Recuerdo que pensé que si las cosas me fueran tan mal como para querer morir, antes de suicidarme me fugaría. Uno siempre tiene tiempo para dejarlo todo y empezar una nueva vida en otro lugar. Ahora me doy cuenta de lo cándido que era entonces y de lo limpio que estaba todavía mi pensamiento. Ignoro cuando empezó a ensuciarse todo, ni cuando se volvió la vida tan complicada, pero ahora entiendo que hay cosas de las que uno no puede huir por muy lejos que se vaya.

A la mañana siguiente, cuando pasé por allí, los servicios de limpieza ya habían limpiado todo aquel desastre. Ya no quedaban restos de cristales rotos ni manchas de sangre en el suelo. Los operarios de la compañía telefónica retiraban los restos retorcidos de la cabina y procedían a instalar una nueva.

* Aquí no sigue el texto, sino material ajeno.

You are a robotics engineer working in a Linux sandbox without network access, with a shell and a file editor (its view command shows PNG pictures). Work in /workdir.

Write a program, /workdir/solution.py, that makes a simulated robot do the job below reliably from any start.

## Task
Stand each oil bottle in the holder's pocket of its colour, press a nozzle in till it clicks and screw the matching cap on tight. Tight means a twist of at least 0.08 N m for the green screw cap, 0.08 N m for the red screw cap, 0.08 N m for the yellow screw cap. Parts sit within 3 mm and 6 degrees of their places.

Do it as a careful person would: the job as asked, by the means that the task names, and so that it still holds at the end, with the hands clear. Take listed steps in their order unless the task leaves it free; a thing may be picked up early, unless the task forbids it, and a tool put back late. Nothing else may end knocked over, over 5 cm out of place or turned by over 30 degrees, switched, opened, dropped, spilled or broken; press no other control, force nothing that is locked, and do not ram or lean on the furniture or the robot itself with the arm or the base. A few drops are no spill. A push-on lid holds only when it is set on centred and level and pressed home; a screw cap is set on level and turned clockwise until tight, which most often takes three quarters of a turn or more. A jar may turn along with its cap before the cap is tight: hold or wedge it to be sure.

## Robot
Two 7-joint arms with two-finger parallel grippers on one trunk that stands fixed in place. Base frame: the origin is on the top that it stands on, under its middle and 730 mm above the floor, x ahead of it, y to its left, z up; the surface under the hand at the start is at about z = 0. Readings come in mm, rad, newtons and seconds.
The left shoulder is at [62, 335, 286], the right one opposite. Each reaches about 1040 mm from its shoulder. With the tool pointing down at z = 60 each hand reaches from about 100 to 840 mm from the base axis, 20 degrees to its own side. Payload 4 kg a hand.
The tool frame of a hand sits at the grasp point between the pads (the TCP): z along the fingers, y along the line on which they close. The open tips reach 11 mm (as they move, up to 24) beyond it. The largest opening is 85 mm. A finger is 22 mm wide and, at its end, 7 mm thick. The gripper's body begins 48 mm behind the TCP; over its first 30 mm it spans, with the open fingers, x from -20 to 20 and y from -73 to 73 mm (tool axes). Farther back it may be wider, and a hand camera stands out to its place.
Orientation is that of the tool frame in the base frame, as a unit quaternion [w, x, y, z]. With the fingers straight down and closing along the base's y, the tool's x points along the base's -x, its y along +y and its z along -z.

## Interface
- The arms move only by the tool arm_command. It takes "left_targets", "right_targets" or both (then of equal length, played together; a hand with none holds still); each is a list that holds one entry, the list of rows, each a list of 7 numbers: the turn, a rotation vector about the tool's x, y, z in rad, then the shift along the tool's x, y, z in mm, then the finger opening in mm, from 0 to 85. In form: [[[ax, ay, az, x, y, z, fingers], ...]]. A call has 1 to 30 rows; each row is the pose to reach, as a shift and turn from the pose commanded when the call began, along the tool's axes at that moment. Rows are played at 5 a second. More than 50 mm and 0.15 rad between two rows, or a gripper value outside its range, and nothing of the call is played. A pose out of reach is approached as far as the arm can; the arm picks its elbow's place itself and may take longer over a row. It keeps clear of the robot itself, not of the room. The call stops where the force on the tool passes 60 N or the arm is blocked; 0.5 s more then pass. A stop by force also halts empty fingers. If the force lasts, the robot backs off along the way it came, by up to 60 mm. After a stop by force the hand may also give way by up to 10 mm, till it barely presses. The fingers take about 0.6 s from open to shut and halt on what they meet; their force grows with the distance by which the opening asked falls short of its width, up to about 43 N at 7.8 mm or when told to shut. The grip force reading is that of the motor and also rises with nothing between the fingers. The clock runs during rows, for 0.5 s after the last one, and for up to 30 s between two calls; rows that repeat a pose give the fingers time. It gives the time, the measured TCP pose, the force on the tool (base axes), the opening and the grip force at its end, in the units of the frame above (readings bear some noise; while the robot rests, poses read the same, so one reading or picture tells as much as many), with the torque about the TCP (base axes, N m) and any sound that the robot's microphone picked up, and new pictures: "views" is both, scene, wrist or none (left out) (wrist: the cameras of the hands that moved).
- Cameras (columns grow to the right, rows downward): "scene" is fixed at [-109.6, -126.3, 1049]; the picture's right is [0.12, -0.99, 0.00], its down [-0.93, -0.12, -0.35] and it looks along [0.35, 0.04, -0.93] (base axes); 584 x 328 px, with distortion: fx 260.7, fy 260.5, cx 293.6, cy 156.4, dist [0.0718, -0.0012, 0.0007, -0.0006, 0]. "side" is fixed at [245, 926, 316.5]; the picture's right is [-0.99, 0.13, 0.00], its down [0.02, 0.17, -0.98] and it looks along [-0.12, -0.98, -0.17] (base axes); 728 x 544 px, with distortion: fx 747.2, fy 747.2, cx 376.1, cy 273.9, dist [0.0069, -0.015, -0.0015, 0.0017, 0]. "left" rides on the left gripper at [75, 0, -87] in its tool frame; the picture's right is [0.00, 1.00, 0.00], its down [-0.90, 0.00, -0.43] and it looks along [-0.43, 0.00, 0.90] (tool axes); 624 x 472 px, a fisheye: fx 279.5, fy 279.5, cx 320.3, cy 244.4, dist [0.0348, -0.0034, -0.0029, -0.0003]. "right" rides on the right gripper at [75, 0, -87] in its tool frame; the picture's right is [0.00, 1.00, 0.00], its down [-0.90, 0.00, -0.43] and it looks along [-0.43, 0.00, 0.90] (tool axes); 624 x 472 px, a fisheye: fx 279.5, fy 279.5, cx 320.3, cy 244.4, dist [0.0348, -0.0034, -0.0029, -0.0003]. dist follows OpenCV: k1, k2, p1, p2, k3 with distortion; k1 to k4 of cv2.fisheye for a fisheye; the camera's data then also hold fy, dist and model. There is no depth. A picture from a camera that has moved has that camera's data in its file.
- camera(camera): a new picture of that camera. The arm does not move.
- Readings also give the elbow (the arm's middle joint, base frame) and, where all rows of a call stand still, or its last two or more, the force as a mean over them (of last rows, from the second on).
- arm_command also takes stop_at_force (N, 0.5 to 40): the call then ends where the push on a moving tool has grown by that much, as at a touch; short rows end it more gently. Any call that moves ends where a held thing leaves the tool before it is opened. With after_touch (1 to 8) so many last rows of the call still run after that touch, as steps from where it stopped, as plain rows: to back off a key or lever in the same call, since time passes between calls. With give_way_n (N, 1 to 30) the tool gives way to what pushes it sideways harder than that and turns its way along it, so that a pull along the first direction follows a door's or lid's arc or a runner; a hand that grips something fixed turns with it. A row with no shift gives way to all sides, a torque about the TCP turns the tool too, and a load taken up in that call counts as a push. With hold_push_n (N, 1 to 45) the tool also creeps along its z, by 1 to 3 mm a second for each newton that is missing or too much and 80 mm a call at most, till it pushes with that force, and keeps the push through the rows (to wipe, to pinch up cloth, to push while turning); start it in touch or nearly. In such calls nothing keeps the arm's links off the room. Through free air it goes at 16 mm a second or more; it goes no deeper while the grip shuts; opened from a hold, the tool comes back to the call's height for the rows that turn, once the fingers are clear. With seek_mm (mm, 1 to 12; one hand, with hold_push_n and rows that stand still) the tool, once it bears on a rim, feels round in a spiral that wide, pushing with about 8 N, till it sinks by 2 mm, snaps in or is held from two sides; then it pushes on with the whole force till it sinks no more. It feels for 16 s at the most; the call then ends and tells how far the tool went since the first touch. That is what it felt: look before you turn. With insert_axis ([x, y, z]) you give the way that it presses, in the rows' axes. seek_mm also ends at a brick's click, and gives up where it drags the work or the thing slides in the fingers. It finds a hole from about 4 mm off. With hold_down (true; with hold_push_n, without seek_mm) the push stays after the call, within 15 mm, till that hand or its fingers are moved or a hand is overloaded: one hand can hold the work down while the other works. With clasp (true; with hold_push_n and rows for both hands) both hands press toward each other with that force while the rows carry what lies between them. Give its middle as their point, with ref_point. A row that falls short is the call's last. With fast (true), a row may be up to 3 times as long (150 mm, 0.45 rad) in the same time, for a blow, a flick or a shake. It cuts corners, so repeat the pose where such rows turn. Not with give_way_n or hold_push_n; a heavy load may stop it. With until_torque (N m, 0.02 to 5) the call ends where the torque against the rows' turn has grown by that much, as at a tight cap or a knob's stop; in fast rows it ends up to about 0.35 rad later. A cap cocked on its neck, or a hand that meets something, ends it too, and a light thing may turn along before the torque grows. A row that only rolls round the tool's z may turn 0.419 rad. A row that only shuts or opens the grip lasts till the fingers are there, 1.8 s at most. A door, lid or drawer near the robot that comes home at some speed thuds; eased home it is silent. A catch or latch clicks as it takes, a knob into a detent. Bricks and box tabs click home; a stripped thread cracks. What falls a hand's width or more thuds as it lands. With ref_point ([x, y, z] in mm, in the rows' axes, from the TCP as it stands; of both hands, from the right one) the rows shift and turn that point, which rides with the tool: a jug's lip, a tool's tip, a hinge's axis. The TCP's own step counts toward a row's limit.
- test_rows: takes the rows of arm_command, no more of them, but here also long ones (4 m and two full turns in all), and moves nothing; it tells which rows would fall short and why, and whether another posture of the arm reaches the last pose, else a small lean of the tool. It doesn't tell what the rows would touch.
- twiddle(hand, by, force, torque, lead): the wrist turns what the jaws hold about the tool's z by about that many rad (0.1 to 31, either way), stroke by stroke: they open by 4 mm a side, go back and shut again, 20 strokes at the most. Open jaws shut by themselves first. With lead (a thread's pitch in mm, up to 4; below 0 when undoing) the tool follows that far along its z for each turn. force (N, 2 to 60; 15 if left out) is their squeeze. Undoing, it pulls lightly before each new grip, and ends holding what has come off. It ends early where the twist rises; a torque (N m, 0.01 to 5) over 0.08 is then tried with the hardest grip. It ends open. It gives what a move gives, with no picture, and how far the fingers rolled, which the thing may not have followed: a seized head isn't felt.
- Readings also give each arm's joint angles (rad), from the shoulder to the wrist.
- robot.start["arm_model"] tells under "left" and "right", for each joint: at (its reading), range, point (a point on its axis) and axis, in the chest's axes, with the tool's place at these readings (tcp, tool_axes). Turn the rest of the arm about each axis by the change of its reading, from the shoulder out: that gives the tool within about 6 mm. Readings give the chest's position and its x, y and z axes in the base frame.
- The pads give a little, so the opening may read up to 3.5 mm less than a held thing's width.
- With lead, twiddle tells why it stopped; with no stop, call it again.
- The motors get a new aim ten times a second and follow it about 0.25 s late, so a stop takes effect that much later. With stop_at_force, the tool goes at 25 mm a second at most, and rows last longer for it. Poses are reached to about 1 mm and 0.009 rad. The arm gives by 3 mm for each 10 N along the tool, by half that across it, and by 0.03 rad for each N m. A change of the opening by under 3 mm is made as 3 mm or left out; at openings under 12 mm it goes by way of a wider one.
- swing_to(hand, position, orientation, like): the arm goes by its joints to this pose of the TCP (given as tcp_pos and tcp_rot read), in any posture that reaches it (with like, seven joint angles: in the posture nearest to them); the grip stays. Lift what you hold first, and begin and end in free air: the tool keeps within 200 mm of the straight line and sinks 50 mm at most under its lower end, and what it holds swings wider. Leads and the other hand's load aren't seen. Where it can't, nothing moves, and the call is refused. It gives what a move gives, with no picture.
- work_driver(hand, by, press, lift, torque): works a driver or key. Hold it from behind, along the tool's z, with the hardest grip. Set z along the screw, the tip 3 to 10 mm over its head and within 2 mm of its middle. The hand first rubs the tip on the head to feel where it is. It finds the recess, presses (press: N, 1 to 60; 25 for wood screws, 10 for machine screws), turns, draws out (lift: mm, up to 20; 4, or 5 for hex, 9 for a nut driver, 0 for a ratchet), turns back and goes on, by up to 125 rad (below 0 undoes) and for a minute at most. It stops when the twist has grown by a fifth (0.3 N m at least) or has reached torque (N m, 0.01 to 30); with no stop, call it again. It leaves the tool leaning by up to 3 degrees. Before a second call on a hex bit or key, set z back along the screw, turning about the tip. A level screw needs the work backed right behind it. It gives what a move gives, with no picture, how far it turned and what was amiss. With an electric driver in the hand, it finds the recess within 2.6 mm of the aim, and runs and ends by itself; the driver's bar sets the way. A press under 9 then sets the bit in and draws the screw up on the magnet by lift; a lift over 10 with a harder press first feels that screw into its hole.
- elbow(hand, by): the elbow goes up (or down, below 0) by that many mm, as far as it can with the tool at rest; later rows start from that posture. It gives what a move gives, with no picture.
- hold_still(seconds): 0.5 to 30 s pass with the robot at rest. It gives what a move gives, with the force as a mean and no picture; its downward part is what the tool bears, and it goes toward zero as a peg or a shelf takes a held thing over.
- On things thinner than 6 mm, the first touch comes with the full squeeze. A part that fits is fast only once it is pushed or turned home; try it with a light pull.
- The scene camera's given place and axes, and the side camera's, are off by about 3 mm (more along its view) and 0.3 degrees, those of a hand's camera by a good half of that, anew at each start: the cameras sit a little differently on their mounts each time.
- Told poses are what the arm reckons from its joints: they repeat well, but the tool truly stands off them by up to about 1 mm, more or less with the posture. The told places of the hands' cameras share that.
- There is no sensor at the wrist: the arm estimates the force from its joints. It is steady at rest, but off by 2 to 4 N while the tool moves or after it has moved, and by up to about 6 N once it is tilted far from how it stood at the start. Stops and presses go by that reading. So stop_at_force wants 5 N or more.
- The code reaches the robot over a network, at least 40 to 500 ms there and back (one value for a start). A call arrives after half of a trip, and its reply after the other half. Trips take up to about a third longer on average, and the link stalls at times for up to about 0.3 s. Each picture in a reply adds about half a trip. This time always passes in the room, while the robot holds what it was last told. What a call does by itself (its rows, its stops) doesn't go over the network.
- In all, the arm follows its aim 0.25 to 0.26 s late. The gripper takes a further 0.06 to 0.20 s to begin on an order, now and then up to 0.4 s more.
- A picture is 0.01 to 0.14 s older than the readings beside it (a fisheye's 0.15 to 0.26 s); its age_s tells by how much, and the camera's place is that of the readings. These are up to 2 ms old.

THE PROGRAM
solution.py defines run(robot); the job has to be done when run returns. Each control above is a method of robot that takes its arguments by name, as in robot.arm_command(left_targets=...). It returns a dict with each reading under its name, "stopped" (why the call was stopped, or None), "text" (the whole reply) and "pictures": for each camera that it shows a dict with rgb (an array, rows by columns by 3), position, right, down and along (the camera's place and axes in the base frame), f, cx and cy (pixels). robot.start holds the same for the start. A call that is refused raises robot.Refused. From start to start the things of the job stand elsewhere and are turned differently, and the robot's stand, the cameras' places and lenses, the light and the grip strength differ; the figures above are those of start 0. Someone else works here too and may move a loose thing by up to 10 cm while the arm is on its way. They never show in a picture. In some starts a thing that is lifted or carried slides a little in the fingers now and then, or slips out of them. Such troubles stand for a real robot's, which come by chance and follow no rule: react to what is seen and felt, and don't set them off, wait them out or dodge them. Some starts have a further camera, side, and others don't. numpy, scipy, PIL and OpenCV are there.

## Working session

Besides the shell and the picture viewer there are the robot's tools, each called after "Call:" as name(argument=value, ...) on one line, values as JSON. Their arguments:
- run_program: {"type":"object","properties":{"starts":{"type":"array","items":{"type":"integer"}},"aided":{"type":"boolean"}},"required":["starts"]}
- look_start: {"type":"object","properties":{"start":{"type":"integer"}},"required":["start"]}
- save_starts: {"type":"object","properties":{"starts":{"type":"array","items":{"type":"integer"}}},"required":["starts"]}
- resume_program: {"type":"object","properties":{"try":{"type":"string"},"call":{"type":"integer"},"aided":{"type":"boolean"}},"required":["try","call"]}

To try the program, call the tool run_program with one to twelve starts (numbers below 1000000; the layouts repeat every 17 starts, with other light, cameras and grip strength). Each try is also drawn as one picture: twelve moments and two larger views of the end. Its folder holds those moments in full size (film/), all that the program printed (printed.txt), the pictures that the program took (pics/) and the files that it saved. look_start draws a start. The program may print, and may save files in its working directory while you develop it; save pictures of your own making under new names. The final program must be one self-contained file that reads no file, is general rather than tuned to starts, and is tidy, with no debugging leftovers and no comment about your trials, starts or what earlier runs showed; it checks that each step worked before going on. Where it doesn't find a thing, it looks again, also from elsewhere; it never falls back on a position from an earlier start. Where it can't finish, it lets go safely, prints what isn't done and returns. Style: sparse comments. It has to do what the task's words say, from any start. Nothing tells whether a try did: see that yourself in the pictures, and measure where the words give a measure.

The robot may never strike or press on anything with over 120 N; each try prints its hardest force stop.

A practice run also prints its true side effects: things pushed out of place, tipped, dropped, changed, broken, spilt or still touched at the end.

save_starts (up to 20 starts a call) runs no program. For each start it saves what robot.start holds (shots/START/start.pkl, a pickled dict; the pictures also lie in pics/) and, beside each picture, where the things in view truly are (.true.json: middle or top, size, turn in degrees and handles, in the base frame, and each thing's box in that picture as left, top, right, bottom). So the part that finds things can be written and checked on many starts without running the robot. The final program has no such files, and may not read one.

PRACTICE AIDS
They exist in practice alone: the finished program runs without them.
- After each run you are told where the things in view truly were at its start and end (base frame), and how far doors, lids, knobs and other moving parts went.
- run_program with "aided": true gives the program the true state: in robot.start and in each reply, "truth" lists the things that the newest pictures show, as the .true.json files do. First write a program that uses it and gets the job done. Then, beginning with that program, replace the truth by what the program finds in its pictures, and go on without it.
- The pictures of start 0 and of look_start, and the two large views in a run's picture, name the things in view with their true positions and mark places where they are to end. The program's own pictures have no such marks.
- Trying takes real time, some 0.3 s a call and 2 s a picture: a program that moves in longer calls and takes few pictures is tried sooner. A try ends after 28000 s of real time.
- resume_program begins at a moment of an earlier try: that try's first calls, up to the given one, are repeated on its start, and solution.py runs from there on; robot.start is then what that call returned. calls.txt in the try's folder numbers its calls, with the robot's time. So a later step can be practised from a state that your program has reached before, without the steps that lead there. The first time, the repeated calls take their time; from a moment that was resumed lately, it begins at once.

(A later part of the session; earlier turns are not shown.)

Cuando volví de la escuela, en el lugar ya no quedaba nada que recordara aquel macabro incidente y la nueva cabina relucía bajo la luz rojiza de la tarde. Un hombre mantenía una conversación dentro, tan tranquilo, ajeno a todo lo que había ocurrido allí tan solo unas horas antes.

La nueva cabina permaneció en servicio muchos años, como un monumento secreto al suicida desconocido. Creo que yo no volví a usarla nunca y si os hablo ahora de ella es porque, en algún despacho de algún organismo del estado, algún político decidió remodelar la vieja esquina y la entrada de las viejas escaleras, así que esta mañana, sin previo aviso, los trabajadores empezaron a romper el suelo y levantaron la cabina con una grúa. Yo me quedé mirando junto a algunos jubilados, pero tenía la sensación de que, de toda aquella gente, yo era el único que entendía lo que estaba pasando allí.